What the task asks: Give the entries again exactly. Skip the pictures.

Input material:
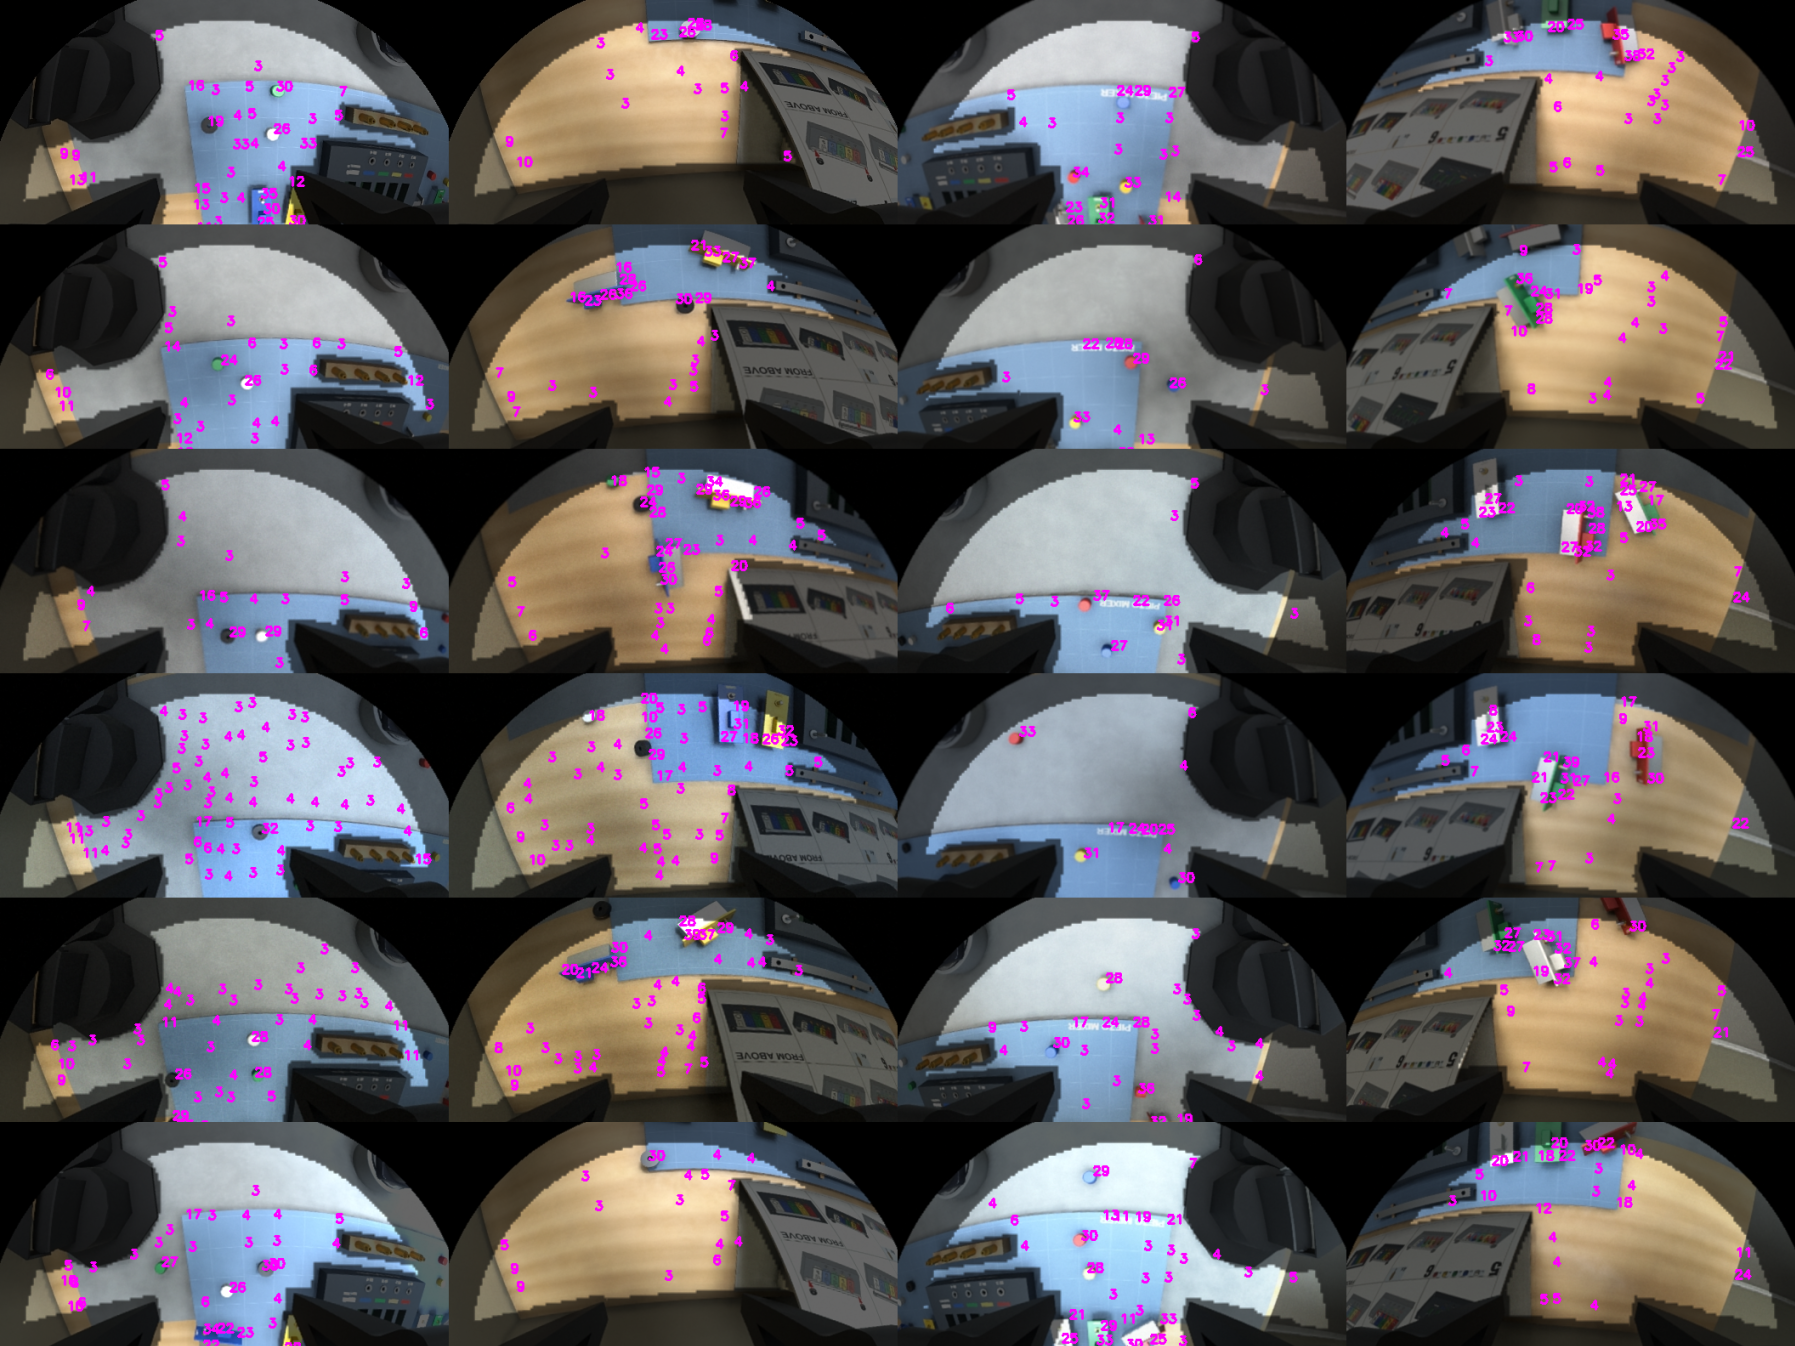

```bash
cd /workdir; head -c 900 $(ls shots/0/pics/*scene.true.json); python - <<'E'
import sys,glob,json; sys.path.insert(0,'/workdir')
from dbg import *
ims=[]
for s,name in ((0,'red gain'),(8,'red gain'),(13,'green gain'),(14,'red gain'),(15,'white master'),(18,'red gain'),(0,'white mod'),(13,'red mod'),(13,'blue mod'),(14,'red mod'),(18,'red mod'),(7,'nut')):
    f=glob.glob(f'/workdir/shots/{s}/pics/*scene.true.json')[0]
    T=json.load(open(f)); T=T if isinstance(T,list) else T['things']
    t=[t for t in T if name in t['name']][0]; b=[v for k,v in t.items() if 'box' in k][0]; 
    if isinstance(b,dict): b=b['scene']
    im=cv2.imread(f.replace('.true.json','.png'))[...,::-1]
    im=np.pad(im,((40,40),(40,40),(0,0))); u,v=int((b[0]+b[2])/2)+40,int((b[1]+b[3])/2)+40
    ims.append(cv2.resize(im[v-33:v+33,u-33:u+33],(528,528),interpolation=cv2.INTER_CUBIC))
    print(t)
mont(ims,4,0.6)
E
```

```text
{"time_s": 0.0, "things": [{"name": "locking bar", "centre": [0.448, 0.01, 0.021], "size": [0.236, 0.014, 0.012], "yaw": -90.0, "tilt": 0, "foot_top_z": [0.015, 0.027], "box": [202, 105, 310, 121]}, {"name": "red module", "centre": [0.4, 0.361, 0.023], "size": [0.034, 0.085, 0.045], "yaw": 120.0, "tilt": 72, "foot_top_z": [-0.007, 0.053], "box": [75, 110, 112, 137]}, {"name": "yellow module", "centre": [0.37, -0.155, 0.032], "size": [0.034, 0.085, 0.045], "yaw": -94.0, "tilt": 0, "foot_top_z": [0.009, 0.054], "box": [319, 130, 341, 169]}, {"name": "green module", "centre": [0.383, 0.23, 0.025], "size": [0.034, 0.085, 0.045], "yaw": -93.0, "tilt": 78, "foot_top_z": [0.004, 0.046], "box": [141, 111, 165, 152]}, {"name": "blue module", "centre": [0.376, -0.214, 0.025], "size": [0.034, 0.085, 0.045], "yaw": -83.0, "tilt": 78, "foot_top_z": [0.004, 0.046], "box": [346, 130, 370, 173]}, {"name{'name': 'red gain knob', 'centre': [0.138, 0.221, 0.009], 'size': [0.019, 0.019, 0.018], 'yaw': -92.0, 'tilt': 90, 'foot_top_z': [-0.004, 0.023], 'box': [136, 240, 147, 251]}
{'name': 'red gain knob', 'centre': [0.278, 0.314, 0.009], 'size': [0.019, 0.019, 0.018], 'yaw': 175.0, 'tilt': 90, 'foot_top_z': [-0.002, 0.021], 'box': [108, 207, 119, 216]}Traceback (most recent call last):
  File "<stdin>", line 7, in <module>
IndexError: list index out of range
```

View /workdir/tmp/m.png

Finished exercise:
```bash
cd /workdir; head -c 900 $(ls shots/0/pics/*scene.true.json); python - <<'E'
import sys,glob,json; sys.path.insert(0,'/workdir')
from dbg import *
ims=[]
for s,name in ((0,'red gain'),(8,'red gain'),(13,'green gain'),(14,'red gain'),(15,'white master'),(18,'red gain'),(0,'white mod'),(13,'red mod'),(13,'blue mod'),(14,'red mod'),(18,'red mod'),(7,'nut')):
    f=glob.glob(f'/workdir/shots/{s}/pics/*scene.true.json')[0]
    T=json.load(open(f)); T=T if isinstance(T,list) else T['things']
    t=[t for t in T if name in t['name']][0]; b=[v for k,v in t.items() if 'box' in k][0]; 
    if isinstance(b,dict): b=b['scene']
    im=cv2.imread(f.replace('.true.json','.png'))[...,::-1]
    im=np.pad(im,((40,40),(40,40),(0,0))); u,v=int((b[0]+b[2])/2)+40,int((b[1]+b[3])/2)+40
    ims.append(cv2.resize(im[v-33:v+33,u-33:u+33],(528,528),interpolation=cv2.INTER_CUBIC))
    print(t)
mont(ims,4,0.6)
E
```

```text
{"time_s": 0.0, "things": [{"name": "locking bar", "centre": [0.448, 0.01, 0.021], "size": [0.236, 0.014, 0.012], "yaw": -90.0, "tilt": 0, "foot_top_z": [0.015, 0.027], "box": [202, 105, 310, 121]}, {"name": "red module", "centre": [0.4, 0.361, 0.023], "size": [0.034, 0.085, 0.045], "yaw": 120.0, "tilt": 72, "foot_top_z": [-0.007, 0.053], "box": [75, 110, 112, 137]}, {"name": "yellow module", "centre": [0.37, -0.155, 0.032], "size": [0.034, 0.085, 0.045], "yaw": -94.0, "tilt": 0, "foot_top_z": [0.009, 0.054], "box": [319, 130, 341, 169]}, {"name": "green module", "centre": [0.383, 0.23, 0.025], "size": [0.034, 0.085, 0.045], "yaw": -93.0, "tilt": 78, "foot_top_z": [0.004, 0.046], "box": [141, 111, 165, 152]}, {"name": "blue module", "centre": [0.376, -0.214, 0.025], "size": [0.034, 0.085, 0.045], "yaw": -83.0, "tilt": 78, "foot_top_z": [0.004, 0.046], "box": [346, 130, 370, 173]}, {"name{'name': 'red gain knob', 'centre': [0.138, 0.221, 0.009], 'size': [0.019, 0.019, 0.018], 'yaw': -92.0, 'tilt': 90, 'foot_top_z': [-0.004, 0.023], 'box': [136, 240, 147, 251]}
{'name': 'red gain knob', 'centre': [0.278, 0.314, 0.009], 'size': [0.019, 0.019, 0.018], 'yaw': 175.0, 'tilt': 90, 'foot_top_z': [-0.002, 0.021], 'box': [108, 207, 119, 216]}Traceback (most recent call last):
  File "<stdin>", line 7, in <module>
IndexError: list index out of range
```

View /workdir/tmp/m.png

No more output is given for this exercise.